ABSTRACT-
Carbon emission reduction is a main goal of today’s world. Transportation and
electricity industries are considered as the major sources of greenhouse gases emission. A
large-scale integration of plug in electric vehicles (PEVs) with renewable energy sources
could subside the exponential increase of emission. This project gives a detailed approach of
combined economic emission dispatch (CEED) to ensure the effectiveness of using PEVs and
RERs from different scenarios. Applying Constriction Factor Based Particle Swarm
Optimization (CFBPSO) algorithm and considering 30000 PEVs three test cases (thermal,
thermal-PEV, thermal-PEV-wind) with two different practical operating conditions of Valve
Point Effect (VPE) and Ramp Rate Limit (RRL) are taken into consideration to investigate
the efficiency of different type of integration in the proposed model of 10 Thermal Power
Generating Units. The total fuel cost and the pollutant emission are taken as the optimization
objectives. The results determine the fact that the PEVs substituting conventional vehicles
does not reduce the net emission from the industries efficiently. The critical investigation
suggests the integration of both PEVs and wind power for desired performance in CEED.
Keywords:
INTRODUCTION:
Due to the lack of conventional energy resources and continuous deterioration of the
environment globally, protecting both environment and energy resources have become a
global concern. Most of the power plant have been operated by non-renewable energy. Usage
of fossil fuel in a vast amount exhaust hazardous gas which represent a major part of
environmental pollution. Emission for now one of the major problems in addition to reducing
fuel cost and economically operate power plants. The electricity demand is also stochastic.
The above two statements formulate dynamic economic emission dispatch (DEED) is a
fundamental problem of power system dispatching which aim at distributing available
electric power generation to meet the load demand with minimal possible cost and emission.
The swarm based optimization algorithms have exhibited dependable trait in finding the
solution of this multidimensional problem.

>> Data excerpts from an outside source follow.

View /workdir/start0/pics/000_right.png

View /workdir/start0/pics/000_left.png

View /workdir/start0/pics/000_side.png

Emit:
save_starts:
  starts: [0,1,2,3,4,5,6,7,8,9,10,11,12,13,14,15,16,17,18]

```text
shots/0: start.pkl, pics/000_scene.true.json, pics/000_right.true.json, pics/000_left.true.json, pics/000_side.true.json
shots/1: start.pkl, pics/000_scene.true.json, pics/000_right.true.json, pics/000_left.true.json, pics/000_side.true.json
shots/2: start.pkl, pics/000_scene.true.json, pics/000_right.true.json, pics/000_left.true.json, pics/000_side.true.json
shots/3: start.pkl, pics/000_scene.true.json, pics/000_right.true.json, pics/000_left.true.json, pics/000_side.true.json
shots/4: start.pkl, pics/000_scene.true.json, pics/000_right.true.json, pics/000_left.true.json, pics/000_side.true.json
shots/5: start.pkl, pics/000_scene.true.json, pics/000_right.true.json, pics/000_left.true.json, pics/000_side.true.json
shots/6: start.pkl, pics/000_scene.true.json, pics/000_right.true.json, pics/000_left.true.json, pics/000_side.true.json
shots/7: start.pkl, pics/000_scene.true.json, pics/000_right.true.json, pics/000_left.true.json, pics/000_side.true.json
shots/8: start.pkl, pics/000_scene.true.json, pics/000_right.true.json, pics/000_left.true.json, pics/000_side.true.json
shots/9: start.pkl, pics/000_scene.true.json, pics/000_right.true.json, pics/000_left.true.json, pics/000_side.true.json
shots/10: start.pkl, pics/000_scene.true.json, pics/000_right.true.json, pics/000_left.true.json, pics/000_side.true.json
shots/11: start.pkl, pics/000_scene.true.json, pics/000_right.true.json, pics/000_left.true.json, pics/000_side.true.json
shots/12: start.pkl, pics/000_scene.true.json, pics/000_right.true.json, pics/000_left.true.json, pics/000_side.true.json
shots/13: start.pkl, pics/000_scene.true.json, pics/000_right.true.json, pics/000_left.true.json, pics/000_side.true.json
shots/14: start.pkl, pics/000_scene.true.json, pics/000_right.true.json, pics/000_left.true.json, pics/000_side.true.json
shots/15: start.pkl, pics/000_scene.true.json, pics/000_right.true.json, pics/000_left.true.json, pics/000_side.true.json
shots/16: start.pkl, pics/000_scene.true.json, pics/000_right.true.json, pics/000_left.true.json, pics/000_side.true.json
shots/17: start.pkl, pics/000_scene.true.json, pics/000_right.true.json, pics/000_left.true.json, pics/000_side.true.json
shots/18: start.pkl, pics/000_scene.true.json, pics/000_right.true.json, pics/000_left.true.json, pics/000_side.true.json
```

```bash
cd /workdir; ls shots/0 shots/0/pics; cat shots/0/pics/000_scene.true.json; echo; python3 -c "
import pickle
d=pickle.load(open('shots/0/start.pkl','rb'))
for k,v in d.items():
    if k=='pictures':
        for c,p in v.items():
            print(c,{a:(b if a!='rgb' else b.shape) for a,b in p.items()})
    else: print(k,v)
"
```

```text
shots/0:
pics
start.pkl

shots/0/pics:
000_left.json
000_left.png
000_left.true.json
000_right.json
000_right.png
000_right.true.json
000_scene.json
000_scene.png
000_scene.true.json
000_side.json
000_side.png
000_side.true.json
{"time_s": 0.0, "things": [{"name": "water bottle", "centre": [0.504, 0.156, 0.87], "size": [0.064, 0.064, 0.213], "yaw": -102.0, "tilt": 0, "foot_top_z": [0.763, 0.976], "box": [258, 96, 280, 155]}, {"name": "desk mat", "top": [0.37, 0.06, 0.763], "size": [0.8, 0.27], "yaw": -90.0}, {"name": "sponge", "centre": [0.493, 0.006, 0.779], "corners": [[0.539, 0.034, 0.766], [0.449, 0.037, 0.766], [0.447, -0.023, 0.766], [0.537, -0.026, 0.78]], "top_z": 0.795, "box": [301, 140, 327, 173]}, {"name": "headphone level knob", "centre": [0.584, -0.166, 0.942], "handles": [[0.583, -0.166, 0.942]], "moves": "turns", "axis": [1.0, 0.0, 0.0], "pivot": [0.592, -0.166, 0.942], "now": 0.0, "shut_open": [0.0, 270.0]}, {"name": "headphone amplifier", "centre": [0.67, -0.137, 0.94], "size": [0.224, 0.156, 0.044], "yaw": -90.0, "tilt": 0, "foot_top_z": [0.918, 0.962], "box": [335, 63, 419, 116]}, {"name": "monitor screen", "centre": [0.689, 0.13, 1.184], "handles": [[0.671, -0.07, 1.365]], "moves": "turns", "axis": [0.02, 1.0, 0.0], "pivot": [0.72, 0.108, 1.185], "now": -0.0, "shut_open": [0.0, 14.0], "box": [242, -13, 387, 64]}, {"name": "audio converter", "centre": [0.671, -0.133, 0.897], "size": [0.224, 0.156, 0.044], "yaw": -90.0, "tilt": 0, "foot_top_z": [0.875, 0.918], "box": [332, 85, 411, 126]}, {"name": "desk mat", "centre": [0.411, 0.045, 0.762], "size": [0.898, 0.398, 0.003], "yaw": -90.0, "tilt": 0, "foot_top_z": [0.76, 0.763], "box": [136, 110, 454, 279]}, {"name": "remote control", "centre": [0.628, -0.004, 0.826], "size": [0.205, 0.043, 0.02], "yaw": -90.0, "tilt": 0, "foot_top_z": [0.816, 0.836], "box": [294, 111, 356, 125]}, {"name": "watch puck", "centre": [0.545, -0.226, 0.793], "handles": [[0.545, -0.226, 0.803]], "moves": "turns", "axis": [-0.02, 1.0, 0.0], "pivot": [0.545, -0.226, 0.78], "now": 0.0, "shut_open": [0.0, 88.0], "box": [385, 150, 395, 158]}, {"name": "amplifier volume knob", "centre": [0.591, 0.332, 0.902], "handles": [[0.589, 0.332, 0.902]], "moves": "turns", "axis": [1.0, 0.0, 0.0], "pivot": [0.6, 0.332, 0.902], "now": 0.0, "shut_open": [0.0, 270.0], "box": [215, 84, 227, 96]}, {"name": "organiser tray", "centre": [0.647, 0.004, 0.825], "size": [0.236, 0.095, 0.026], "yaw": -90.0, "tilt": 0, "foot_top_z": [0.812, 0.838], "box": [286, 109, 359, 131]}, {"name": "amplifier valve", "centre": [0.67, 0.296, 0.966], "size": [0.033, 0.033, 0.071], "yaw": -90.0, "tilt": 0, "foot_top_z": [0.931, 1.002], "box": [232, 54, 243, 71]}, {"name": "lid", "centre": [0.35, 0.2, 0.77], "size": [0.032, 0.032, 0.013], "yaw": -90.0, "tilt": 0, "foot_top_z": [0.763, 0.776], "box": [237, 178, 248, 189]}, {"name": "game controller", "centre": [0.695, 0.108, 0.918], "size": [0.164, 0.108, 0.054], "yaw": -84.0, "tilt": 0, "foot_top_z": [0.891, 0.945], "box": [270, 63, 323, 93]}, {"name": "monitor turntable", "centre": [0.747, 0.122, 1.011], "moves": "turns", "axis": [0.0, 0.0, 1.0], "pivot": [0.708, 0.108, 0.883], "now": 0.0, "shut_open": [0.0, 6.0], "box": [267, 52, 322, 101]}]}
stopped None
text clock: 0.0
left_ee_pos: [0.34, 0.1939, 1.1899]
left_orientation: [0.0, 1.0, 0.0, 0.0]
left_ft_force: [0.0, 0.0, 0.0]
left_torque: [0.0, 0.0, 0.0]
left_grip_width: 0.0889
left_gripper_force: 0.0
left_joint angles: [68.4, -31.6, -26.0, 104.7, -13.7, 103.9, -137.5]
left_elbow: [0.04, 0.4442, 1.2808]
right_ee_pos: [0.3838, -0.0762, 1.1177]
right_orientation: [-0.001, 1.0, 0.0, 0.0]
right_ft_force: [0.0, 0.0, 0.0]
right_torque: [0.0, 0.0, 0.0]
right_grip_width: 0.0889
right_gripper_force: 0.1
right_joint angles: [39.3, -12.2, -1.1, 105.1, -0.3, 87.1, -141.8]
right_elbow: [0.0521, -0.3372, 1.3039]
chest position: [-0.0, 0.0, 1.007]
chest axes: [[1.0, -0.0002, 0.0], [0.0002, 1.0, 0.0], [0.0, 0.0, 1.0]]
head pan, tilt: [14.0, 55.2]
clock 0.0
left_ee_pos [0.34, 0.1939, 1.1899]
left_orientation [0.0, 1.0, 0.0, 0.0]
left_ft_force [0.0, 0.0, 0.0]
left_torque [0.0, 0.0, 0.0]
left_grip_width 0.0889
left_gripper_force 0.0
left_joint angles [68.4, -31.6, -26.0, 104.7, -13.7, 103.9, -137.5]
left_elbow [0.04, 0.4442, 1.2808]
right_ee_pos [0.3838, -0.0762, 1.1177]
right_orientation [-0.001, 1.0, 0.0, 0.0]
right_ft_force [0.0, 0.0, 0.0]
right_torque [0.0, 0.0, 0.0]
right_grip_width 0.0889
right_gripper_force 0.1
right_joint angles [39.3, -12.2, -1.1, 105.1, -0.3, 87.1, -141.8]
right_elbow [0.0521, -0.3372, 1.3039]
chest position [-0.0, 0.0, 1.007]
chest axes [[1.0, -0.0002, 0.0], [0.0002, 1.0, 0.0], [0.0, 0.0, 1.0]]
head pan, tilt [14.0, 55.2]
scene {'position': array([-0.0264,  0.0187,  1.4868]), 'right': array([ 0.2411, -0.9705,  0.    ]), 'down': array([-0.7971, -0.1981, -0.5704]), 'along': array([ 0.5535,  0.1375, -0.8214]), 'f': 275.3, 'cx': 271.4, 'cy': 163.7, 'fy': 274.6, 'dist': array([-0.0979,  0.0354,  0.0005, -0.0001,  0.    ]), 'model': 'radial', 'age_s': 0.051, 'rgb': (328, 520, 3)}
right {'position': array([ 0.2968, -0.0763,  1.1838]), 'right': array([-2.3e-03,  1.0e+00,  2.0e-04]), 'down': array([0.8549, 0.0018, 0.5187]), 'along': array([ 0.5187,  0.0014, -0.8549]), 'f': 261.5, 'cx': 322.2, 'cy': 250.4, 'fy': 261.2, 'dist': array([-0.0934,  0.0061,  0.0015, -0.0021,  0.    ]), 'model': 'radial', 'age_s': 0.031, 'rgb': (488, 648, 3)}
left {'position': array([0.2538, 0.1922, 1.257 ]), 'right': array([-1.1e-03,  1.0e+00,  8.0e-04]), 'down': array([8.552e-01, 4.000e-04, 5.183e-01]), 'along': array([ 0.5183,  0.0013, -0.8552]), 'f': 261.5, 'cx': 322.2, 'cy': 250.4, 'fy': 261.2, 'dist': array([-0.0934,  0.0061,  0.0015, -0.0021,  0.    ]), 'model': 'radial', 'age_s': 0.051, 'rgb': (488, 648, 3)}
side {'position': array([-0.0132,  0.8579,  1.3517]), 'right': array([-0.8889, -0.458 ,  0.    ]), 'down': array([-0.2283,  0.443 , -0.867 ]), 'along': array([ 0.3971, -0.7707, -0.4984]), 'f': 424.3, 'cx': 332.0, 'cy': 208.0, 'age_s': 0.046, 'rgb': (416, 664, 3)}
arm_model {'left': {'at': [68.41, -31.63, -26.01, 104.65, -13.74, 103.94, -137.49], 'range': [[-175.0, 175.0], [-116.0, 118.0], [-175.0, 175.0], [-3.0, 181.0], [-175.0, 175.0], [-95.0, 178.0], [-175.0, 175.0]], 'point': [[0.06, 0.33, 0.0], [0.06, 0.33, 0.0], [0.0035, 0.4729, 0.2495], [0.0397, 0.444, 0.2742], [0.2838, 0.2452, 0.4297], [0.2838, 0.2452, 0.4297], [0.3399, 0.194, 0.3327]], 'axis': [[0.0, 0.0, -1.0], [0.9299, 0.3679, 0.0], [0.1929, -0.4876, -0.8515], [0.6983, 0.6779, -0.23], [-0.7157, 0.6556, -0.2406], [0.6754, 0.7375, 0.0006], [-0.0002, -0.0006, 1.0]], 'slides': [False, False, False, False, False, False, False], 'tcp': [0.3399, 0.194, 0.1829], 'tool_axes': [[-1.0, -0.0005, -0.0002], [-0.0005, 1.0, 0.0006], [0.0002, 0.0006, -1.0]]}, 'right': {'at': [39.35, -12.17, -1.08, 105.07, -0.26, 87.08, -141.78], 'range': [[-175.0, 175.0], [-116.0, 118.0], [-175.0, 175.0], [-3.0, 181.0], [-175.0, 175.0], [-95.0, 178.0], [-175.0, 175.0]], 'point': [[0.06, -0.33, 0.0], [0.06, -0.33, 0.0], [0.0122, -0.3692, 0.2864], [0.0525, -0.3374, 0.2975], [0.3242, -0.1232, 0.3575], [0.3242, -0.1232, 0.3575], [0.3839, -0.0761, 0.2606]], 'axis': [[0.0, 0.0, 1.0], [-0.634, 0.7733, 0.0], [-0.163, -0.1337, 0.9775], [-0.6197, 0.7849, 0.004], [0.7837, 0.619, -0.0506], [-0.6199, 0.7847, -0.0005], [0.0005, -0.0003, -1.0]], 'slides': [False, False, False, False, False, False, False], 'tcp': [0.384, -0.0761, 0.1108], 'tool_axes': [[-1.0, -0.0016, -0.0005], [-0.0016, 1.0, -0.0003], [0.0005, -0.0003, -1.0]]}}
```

Also, there are various practical limitation in operation and control like ramp rate
limit (RRL), valve point effect (VPE), prohibited operating zone (POZ). To overcome this
global issue, governments and other agencies around the world have begun searching for
means to address this energy sustainability problem. Two technological solutions that have
gained particular interest are renewable electricity sources (RESs) and transportation
electrification. Due to the limited availability and increase in cost of fossil fuel today’s
generation headed toward plugged-in-electric vehicles (PEVs). Now a days PEV are
integrated with RESs and that supplement for PEVs charging. In terms of impacts on electric
power systems, PEV charging not only increases energy and power demand, calling for new
capacity investments but can also lead to synergies with renewable energy and improve the
utilization of assets in the electric power system. If PEVs are scheduled to recharge when
system demand is lowest, they can improve the overall capacity utilization factor of the
electric power system and generate cost savings for the user and the system. PEVs broadly
provide two types of services that can benefit electric power systems with renewable energy
generation: passive services, wherein the PEV is used as a load with optimizable
consumption, or active services, which rely on bidirectional power flow between the vehicle
and the charger. In the latter case the PEV provides power back to the grid. These services
can resolve some of the problems of integrating renewables on different time scales: real time
demand and supply balancing, unit commitment, and long-term system planning. The first
priority is given to the renewable energy resources to supply the demand and after the
utilization of whole renewable energy, thermal plants supply the remaining demand.
LITRETURE REVIEW-
In today’s world dynamic economic emission dispatch is an important factor due to
increase in environmental issue. Carbon dioxide (CO2) emission constitutes a major part in
environmental pollution [1],[2]. Considering the dynamic demand data of 10 PGs for 24hr the
EED become a multi objective optimization problem by adding operating cost function with
ED [3][4]. Many cities used PEV in a large amount to reduce emission [5]. However random
charging of EVs increase load demand and further burdens PGs [6]. US spent a large amount
for installation of EVs charging infrastructure [7]. It only considered the registered EVs and
the basic battery capacity rather than the user travel demand and the battery charging and
discharging characteristics. In [8], pointed out that with an increased number of EVs and
growing computational complexity, a decentralized approach could be potentially stable. The
implementation of PEVs cannot reduce operational cost and emission to a noticeable amount
unless they are integrated with RESs [9][10]. in Tasmania, the diesel consumption of King
Island has fallen to 50% after implementation of renewable energy and battery storage for the
conventional power plants [11]. Swapping of fossil fuel with new RESs technologies has
proved it efficiency in many cases. Constraints like RRL and VPE are applied to this
optimization for more precise and rational modelling of cost function [12][13]. Constriction
Factor based Particle Swarm Optimization (CFBPSO) algorithm is used for finding best
result and because of it less computational effort it gives more accurate solution than other
algorithms.
Applying CFBPSO algorithm and considering 30000 PEVs three test cases (thermal,
thermal-PEV, thermal-PEV-wind) with two different practical operating conditions of Valve
Point Effect (VPE) and Ramp Rate Limit (RRL) are taken into consideration to investigate
the efficiency of different type of integration in the proposed model of 10 Thermal Power
Generating Units. The total fuel cost and the pollutant emission are taken as the optimization
objectives. Fuzzy Decision Making (FDM) has been applied to find the best compromise
solution based on desired system operating conditions from the Pareto optimal solution [14].
Here the concept related to CFBPSO and FDM has not been explained as they are mentioned
in many papers.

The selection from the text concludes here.